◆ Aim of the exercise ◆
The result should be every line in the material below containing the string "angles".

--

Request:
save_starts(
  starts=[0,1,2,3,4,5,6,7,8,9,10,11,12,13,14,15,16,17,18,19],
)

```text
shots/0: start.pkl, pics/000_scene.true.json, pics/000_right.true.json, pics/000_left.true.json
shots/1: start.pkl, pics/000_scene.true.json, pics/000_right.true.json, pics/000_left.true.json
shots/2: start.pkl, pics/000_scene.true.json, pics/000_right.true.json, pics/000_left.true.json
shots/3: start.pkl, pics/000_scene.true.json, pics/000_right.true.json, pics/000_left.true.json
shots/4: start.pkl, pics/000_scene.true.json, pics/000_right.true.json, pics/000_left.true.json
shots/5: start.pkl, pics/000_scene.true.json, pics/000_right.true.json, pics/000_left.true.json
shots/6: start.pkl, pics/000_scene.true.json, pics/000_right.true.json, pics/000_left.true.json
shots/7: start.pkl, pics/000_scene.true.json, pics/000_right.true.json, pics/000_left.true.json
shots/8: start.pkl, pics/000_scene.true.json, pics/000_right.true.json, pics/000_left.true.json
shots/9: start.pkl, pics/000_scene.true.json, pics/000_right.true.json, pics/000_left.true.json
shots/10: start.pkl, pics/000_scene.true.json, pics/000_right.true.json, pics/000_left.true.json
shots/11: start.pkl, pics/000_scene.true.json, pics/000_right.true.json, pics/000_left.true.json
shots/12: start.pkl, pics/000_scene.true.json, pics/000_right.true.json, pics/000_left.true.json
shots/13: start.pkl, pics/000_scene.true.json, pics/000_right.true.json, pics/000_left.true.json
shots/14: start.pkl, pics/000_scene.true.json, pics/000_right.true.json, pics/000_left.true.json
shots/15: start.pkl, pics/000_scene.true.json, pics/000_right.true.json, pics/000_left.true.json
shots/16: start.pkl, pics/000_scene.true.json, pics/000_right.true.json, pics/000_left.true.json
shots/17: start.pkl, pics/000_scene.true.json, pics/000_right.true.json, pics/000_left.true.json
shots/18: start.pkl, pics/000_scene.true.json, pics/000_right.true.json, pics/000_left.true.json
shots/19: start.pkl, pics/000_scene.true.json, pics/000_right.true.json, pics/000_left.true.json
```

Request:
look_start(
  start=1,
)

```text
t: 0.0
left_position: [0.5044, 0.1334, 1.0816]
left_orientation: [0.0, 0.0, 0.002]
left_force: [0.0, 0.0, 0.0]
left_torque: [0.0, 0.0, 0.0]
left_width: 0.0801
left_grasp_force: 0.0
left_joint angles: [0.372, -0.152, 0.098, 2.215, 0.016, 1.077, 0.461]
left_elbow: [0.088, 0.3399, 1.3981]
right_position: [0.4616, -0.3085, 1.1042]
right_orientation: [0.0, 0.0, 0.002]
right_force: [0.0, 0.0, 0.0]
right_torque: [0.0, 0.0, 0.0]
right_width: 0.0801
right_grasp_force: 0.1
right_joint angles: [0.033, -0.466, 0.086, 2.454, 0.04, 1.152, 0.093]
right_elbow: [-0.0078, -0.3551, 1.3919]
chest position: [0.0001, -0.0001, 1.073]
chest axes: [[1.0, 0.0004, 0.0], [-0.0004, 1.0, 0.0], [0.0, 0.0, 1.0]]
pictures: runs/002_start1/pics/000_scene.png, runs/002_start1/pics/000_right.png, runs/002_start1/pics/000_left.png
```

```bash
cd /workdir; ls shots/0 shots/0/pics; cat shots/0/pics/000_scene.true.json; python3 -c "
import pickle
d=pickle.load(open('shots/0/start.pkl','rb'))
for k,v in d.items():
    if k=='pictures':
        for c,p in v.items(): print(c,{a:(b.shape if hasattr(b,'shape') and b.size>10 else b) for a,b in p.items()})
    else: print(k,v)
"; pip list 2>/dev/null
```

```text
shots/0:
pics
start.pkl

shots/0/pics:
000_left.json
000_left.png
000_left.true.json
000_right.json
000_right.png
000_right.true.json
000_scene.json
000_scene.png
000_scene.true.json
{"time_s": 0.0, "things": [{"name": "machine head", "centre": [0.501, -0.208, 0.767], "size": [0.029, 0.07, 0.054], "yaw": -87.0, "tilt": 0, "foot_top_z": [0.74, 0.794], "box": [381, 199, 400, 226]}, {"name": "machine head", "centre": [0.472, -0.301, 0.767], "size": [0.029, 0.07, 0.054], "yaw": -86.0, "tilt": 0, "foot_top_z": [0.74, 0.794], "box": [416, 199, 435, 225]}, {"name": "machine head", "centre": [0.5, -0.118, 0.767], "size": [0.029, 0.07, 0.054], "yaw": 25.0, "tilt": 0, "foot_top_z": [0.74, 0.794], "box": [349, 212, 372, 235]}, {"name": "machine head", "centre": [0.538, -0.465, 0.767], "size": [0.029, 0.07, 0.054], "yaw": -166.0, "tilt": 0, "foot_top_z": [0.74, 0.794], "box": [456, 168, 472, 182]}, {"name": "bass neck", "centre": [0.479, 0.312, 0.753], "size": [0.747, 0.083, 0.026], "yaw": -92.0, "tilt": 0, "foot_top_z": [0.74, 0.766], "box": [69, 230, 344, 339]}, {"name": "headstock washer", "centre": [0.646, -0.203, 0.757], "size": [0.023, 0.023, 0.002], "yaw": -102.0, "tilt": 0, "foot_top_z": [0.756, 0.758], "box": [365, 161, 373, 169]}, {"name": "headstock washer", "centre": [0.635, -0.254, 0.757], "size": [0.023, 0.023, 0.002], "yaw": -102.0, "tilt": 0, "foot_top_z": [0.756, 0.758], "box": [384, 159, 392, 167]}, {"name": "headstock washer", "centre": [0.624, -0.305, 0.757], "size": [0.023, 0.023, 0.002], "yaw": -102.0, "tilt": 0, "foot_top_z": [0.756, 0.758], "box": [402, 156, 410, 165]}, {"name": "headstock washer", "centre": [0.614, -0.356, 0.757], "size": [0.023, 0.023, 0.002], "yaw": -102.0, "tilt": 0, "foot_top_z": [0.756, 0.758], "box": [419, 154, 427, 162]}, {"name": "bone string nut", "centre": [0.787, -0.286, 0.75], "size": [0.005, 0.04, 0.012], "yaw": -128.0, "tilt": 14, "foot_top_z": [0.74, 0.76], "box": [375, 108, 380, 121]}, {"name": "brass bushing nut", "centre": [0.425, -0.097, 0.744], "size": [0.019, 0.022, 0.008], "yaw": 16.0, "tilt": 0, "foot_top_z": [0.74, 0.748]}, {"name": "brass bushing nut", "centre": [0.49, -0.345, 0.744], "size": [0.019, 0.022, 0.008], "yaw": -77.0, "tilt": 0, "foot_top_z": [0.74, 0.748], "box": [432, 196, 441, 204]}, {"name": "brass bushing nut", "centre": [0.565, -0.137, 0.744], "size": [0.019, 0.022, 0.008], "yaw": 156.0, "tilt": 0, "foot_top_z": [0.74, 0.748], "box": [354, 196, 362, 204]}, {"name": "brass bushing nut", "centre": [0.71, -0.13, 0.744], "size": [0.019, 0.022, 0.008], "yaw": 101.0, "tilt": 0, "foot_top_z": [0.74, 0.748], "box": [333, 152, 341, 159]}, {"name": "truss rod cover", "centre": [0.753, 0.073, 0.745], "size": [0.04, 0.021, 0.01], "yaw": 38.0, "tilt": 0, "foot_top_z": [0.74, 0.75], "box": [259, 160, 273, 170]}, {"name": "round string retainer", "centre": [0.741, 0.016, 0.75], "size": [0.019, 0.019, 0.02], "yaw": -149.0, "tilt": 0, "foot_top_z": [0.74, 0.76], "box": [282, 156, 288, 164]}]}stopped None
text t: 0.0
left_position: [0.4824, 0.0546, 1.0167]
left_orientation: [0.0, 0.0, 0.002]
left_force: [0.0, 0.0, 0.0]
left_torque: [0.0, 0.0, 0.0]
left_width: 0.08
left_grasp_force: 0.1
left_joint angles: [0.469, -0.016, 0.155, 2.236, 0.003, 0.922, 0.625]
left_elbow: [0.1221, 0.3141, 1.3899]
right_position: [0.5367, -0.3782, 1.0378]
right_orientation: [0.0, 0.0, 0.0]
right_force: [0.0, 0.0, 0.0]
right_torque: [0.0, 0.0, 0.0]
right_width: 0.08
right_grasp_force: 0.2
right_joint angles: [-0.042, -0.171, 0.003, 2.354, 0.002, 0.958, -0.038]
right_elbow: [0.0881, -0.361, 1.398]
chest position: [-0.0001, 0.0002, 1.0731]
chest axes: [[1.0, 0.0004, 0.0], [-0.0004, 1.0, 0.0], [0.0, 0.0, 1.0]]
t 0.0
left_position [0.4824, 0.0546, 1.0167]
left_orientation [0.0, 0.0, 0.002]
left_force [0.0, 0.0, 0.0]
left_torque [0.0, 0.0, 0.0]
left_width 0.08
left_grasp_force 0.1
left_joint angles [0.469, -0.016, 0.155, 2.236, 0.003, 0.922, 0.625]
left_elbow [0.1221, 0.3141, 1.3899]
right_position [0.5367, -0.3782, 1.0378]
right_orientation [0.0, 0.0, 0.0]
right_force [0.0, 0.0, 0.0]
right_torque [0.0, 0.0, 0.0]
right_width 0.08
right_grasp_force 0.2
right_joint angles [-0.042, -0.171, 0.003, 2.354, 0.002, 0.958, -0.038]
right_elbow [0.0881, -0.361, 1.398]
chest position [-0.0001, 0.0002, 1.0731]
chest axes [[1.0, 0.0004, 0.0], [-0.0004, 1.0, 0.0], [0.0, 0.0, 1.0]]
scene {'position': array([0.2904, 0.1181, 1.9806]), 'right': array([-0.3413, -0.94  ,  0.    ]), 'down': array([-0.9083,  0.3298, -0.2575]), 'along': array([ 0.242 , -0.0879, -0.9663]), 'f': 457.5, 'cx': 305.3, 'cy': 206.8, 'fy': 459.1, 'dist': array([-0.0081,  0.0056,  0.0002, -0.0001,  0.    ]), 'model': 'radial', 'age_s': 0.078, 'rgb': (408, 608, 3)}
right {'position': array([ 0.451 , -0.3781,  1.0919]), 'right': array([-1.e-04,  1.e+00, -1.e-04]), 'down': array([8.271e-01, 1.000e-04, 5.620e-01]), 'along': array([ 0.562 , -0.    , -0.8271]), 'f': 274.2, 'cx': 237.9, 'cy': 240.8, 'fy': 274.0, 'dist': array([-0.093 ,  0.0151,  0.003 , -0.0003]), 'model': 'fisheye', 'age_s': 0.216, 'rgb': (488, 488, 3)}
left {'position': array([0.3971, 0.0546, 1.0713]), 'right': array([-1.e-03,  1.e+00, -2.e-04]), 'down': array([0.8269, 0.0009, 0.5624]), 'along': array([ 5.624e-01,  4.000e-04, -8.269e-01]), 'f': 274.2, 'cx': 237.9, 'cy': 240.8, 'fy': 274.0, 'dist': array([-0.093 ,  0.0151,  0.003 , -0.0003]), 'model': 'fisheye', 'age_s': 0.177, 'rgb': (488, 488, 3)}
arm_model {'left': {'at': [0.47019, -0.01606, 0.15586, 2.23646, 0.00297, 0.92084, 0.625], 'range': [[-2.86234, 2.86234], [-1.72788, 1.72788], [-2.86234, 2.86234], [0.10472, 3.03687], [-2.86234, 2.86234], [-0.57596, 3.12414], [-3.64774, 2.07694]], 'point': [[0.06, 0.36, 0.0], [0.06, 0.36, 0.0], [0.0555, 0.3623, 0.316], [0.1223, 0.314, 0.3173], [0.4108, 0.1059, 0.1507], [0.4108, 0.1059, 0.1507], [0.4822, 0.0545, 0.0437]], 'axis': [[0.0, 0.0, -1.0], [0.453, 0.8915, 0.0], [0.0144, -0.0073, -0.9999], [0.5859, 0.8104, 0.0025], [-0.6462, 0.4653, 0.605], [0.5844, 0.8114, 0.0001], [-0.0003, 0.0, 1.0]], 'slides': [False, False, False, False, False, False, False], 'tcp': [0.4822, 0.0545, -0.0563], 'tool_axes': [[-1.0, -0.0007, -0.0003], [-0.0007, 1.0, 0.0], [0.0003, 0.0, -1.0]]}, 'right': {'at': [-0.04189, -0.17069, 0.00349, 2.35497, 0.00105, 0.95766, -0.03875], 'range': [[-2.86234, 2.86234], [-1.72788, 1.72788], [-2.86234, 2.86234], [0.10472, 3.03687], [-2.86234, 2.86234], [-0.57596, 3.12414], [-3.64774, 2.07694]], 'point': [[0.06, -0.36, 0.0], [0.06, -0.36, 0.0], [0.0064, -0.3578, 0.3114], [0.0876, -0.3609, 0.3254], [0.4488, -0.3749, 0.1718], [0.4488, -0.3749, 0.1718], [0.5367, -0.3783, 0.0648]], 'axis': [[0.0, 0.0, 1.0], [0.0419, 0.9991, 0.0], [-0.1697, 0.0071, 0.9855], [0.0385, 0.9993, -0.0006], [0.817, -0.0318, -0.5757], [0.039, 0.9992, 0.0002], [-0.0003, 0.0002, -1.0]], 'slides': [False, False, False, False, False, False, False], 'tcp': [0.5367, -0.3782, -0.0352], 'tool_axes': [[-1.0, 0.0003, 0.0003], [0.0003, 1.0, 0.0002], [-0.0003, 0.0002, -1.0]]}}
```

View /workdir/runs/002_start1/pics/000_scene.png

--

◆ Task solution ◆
left_joint angles: [0.372, -0.152, 0.098, 2.215, 0.016, 1.077, 0.461]
right_joint angles: [0.033, -0.466, 0.086, 2.454, 0.04, 1.152, 0.093]
left_joint angles: [0.469, -0.016, 0.155, 2.236, 0.003, 0.922, 0.625]
right_joint angles: [-0.042, -0.171, 0.003, 2.354, 0.002, 0.958, -0.038]
left_joint angles [0.469, -0.016, 0.155, 2.236, 0.003, 0.922, 0.625]
right_joint angles [-0.042, -0.171, 0.003, 2.354, 0.002, 0.958, -0.038]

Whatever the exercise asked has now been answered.